The Women’s Rosenstrasse Protest
Between February 27 and March 6, 1943, a group of non-Jewish Germans protested outside of the Jewish community building at Rosenstrasse 2-4 in Berlin. At the center, 2,000 Jews had been imprisoned, comprised mostly of the Jewish husbands of non-Jewish women and the male children that came from the mixed marriages.
Their wives, many of whom had formed close connections even before the war, started showing up at police stations asking why their husbands had no returned home. As the women learned where their husbands and relatives were being held they started showing up at Rosenstrasse to demand their return. One man being held said that on the first night after the arrest there were perhaps 200 people gathered and the crowd just continued to grow throughout the night and into the second day.
The crowd grew by the hundreds and the women all shouted they would not leave until their husbands had been returned. It was their last stand and even under threats by SS guards they refused to stand down.

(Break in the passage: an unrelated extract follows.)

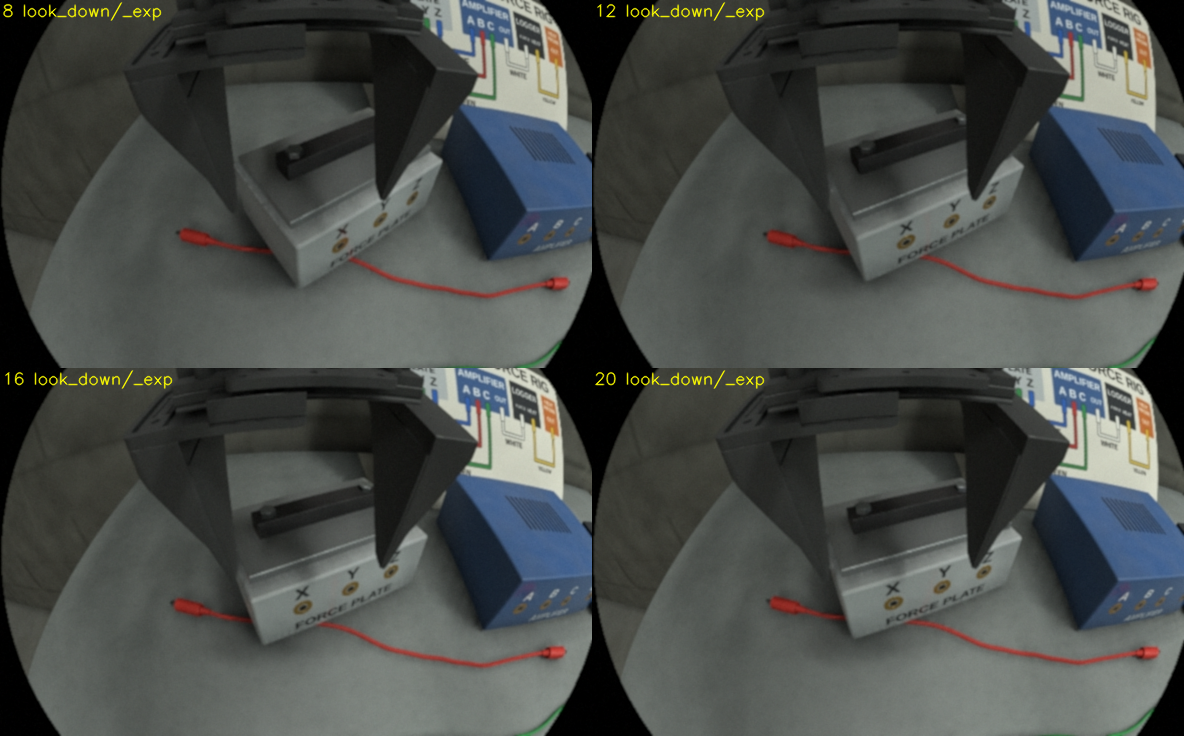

The station near Rosenstrasse was closed to prevent the arrival of more protesters but the women just walked. On March 1, the protests broke up due to the need to take shelter during a British air raid. To the shock of the Nazi authorities the protests resumed March 2 and were larger than ever.
Women and children, even as guns were held to their heads, refused to leave or back down. The SS were ordered not to shoot because the protests were not viewed by Joseph Goebbels as political, but rather as women desperate to keep their families together. On March 5, men in SS trucks threatened the crowd with automatic weapons but still they remained. On March 6, all of the people imprisoned at Rosenstrasse were ordered to be released by Goebbels, finally ending the protests and going down in history as one of the most substantial acts of resistance in Germany against the Nazis.